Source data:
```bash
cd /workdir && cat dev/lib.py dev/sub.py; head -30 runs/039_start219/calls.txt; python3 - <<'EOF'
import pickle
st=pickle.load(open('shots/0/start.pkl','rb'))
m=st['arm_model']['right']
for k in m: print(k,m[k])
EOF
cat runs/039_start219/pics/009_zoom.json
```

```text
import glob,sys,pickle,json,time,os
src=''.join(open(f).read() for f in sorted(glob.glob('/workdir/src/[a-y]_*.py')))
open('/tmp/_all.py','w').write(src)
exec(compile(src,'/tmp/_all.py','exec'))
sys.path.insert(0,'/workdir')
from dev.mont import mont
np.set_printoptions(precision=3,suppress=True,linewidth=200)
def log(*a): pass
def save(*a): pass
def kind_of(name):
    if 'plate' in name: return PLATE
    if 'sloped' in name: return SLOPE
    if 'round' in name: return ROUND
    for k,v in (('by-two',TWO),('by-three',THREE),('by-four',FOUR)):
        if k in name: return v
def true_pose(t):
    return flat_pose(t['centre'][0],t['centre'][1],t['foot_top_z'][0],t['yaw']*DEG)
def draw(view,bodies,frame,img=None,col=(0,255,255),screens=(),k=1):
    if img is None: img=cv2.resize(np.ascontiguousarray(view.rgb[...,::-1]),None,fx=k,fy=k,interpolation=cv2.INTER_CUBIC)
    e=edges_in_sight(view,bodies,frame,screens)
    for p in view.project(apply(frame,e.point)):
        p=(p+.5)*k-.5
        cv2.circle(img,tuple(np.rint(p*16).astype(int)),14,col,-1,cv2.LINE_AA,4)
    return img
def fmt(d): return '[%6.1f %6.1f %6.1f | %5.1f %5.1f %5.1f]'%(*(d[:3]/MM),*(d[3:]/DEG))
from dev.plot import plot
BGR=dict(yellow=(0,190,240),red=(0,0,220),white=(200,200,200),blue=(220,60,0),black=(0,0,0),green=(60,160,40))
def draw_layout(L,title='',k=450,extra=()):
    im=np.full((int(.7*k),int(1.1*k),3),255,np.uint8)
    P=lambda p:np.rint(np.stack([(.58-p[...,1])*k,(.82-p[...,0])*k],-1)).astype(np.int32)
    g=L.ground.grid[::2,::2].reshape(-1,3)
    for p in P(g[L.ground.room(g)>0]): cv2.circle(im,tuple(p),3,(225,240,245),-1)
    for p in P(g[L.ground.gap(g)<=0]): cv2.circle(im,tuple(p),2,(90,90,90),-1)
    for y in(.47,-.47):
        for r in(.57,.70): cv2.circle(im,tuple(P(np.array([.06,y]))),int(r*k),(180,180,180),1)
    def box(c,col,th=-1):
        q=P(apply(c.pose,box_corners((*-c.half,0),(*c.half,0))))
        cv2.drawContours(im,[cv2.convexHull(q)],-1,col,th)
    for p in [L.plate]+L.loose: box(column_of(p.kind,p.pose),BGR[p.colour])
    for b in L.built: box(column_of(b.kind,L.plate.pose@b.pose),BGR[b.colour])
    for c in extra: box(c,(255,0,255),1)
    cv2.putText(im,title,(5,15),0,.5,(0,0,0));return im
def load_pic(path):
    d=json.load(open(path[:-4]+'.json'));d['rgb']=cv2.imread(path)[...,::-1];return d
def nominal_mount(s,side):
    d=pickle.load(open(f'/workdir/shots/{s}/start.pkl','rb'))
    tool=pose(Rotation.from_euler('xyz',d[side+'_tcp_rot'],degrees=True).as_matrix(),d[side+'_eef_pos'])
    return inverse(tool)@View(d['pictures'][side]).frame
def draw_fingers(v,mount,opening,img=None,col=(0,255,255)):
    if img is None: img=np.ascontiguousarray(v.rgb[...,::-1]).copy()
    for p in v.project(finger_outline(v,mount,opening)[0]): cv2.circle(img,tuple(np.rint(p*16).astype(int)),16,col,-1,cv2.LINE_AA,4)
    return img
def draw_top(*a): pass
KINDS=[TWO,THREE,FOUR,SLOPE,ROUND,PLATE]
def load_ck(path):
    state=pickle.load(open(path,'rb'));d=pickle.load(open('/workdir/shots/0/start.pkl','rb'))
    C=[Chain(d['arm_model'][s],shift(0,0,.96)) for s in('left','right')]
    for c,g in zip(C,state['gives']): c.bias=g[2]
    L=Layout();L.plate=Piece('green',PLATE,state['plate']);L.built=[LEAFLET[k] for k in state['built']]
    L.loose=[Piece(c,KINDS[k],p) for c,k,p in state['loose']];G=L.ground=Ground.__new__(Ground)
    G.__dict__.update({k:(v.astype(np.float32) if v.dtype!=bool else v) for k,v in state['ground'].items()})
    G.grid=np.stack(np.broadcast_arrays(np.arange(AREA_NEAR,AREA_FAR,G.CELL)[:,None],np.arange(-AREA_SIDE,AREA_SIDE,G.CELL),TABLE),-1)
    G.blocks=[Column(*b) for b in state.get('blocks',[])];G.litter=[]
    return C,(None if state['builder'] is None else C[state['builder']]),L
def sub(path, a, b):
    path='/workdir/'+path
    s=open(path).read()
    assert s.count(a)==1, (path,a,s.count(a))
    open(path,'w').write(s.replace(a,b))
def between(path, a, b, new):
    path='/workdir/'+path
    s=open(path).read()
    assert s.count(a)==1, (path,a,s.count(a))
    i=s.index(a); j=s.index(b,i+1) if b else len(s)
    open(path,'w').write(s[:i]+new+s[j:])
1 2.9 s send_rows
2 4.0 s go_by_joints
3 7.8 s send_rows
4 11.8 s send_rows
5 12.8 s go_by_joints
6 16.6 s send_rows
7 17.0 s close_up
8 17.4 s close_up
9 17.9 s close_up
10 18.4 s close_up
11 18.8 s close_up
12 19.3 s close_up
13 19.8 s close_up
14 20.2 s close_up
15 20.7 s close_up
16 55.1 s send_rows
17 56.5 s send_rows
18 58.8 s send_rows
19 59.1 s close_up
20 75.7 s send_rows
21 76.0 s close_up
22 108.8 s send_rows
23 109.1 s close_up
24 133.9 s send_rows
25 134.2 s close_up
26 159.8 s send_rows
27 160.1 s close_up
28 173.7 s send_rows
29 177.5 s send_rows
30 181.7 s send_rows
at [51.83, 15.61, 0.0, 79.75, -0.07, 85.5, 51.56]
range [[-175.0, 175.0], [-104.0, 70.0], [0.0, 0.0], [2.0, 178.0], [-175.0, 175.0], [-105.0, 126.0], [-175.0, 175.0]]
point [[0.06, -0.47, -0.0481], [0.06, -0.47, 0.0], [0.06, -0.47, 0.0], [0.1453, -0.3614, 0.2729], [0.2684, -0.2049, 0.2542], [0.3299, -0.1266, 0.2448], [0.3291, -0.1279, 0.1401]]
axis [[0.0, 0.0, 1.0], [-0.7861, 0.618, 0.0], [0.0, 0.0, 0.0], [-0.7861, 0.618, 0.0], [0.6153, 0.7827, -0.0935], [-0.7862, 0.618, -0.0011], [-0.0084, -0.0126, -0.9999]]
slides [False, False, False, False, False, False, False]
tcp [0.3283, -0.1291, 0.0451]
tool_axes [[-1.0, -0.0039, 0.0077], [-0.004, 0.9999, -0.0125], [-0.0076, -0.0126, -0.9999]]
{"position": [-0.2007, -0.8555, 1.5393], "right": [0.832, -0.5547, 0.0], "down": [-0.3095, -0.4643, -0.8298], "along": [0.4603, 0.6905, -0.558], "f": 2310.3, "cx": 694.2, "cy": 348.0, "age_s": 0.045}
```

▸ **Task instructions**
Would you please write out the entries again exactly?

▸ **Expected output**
```bash
cd /workdir && cat dev/lib.py dev/sub.py; head -30 runs/039_start219/calls.txt; python3 - <<'EOF'
import pickle
st=pickle.load(open('shots/0/start.pkl','rb'))
m=st['arm_model']['right']
for k in m: print(k,m[k])
EOF
cat runs/039_start219/pics/009_zoom.json
```

```text
import glob,sys,pickle,json,time,os
src=''.join(open(f).read() for f in sorted(glob.glob('/workdir/src/[a-y]_*.py')))
open('/tmp/_all.py','w').write(src)
exec(compile(src,'/tmp/_all.py','exec'))
sys.path.insert(0,'/workdir')
from dev.mont import mont
np.set_printoptions(precision=3,suppress=True,linewidth=200)
def log(*a): pass
def save(*a): pass
def kind_of(name):
    if 'plate' in name: return PLATE
    if 'sloped' in name: return SLOPE
    if 'round' in name: return ROUND
    for k,v in (('by-two',TWO),('by-three',THREE),('by-four',FOUR)):
        if k in name: return v
def true_pose(t):
    return flat_pose(t['centre'][0],t['centre'][1],t['foot_top_z'][0],t['yaw']*DEG)
def draw(view,bodies,frame,img=None,col=(0,255,255),screens=(),k=1):
    if img is None: img=cv2.resize(np.ascontiguousarray(view.rgb[...,::-1]),None,fx=k,fy=k,interpolation=cv2.INTER_CUBIC)
    e=edges_in_sight(view,bodies,frame,screens)
    for p in view.project(apply(frame,e.point)):
        p=(p+.5)*k-.5
        cv2.circle(img,tuple(np.rint(p*16).astype(int)),14,col,-1,cv2.LINE_AA,4)
    return img
def fmt(d): return '[%6.1f %6.1f %6.1f | %5.1f %5.1f %5.1f]'%(*(d[:3]/MM),*(d[3:]/DEG))
from dev.plot import plot
BGR=dict(yellow=(0,190,240),red=(0,0,220),white=(200,200,200),blue=(220,60,0),black=(0,0,0),green=(60,160,40))
def draw_layout(L,title='',k=450,extra=()):
    im=np.full((int(.7*k),int(1.1*k),3),255,np.uint8)
    P=lambda p:np.rint(np.stack([(.58-p[...,1])*k,(.82-p[...,0])*k],-1)).astype(np.int32)
    g=L.ground.grid[::2,::2].reshape(-1,3)
    for p in P(g[L.ground.room(g)>0]): cv2.circle(im,tuple(p),3,(225,240,245),-1)
    for p in P(g[L.ground.gap(g)<=0]): cv2.circle(im,tuple(p),2,(90,90,90),-1)
    for y in(.47,-.47):
        for r in(.57,.70): cv2.circle(im,tuple(P(np.array([.06,y]))),int(r*k),(180,180,180),1)
    def box(c,col,th=-1):
        q=P(apply(c.pose,box_corners((*-c.half,0),(*c.half,0))))
        cv2.drawContours(im,[cv2.convexHull(q)],-1,col,th)
    for p in [L.plate]+L.loose: box(column_of(p.kind,p.pose),BGR[p.colour])
    for b in L.built: box(column_of(b.kind,L.plate.pose@b.pose),BGR[b.colour])
    for c in extra: box(c,(255,0,255),1)
    cv2.putText(im,title,(5,15),0,.5,(0,0,0));return im
def load_pic(path):
    d=json.load(open(path[:-4]+'.json'));d['rgb']=cv2.imread(path)[...,::-1];return d
def nominal_mount(s,side):
    d=pickle.load(open(f'/workdir/shots/{s}/start.pkl','rb'))
    tool=pose(Rotation.from_euler('xyz',d[side+'_tcp_rot'],degrees=True).as_matrix(),d[side+'_eef_pos'])
    return inverse(tool)@View(d['pictures'][side]).frame
def draw_fingers(v,mount,opening,img=None,col=(0,255,255)):
    if img is None: img=np.ascontiguousarray(v.rgb[...,::-1]).copy()
    for p in v.project(finger_outline(v,mount,opening)[0]): cv2.circle(img,tuple(np.rint(p*16).astype(int)),16,col,-1,cv2.LINE_AA,4)
    return img
def draw_top(*a): pass
KINDS=[TWO,THREE,FOUR,SLOPE,ROUND,PLATE]
def load_ck(path):
    state=pickle.load(open(path,'rb'));d=pickle.load(open('/workdir/shots/0/start.pkl','rb'))
    C=[Chain(d['arm_model'][s],shift(0,0,.96)) for s in('left','right')]
    for c,g in zip(C,state['gives']): c.bias=g[2]
    L=Layout();L.plate=Piece('green',PLATE,state['plate']);L.built=[LEAFLET[k] for k in state['built']]
    L.loose=[Piece(c,KINDS[k],p) for c,k,p in state['loose']];G=L.ground=Ground.__new__(Ground)
    G.__dict__.update({k:(v.astype(np.float32) if v.dtype!=bool else v) for k,v in state['ground'].items()})
    G.grid=np.stack(np.broadcast_arrays(np.arange(AREA_NEAR,AREA_FAR,G.CELL)[:,None],np.arange(-AREA_SIDE,AREA_SIDE,G.CELL),TABLE),-1)
    G.blocks=[Column(*b) for b in state.get('blocks',[])];G.litter=[]
    return C,(None if state['builder'] is None else C[state['builder']]),L
def sub(path, a, b):
    path='/workdir/'+path
    s=open(path).read()
    assert s.count(a)==1, (path,a,s.count(a))
    open(path,'w').write(s.replace(a,b))
def between(path, a, b, new):
    path='/workdir/'+path
    s=open(path).read()
    assert s.count(a)==1, (path,a,s.count(a))
    i=s.index(a); j=s.index(b,i+1) if b else len(s)
    open(path,'w').write(s[:i]+new+s[j:])
1 2.9 s send_rows
2 4.0 s go_by_joints
3 7.8 s send_rows
4 11.8 s send_rows
5 12.8 s go_by_joints
6 16.6 s send_rows
7 17.0 s close_up
8 17.4 s close_up
9 17.9 s close_up
10 18.4 s close_up
11 18.8 s close_up
12 19.3 s close_up
13 19.8 s close_up
14 20.2 s close_up
15 20.7 s close_up
16 55.1 s send_rows
17 56.5 s send_rows
18 58.8 s send_rows
19 59.1 s close_up
20 75.7 s send_rows
21 76.0 s close_up
22 108.8 s send_rows
23 109.1 s close_up
24 133.9 s send_rows
25 134.2 s close_up
26 159.8 s send_rows
27 160.1 s close_up
28 173.7 s send_rows
29 177.5 s send_rows
30 181.7 s send_rows
at [51.83, 15.61, 0.0, 79.75, -0.07, 85.5, 51.56]
range [[-175.0, 175.0], [-104.0, 70.0], [0.0, 0.0], [2.0, 178.0], [-175.0, 175.0], [-105.0, 126.0], [-175.0, 175.0]]
point [[0.06, -0.47, -0.0481], [0.06, -0.47, 0.0], [0.06, -0.47, 0.0], [0.1453, -0.3614, 0.2729], [0.2684, -0.2049, 0.2542], [0.3299, -0.1266, 0.2448], [0.3291, -0.1279, 0.1401]]
axis [[0.0, 0.0, 1.0], [-0.7861, 0.618, 0.0], [0.0, 0.0, 0.0], [-0.7861, 0.618, 0.0], [0.6153, 0.7827, -0.0935], [-0.7862, 0.618, -0.0011], [-0.0084, -0.0126, -0.9999]]
slides [False, False, False, False, False, False, False]
tcp [0.3283, -0.1291, 0.0451]
tool_axes [[-1.0, -0.0039, 0.0077], [-0.004, 0.9999, -0.0125], [-0.0076, -0.0126, -0.9999]]
{"position": [-0.2007, -0.8555, 1.5393], "right": [0.832, -0.5547, 0.0], "down": [-0.3095, -0.4643, -0.8298], "along": [0.4603, 0.6905, -0.558], "f": 2310.3, "cx": 694.2, "cy": 348.0, "age_s": 0.045}
```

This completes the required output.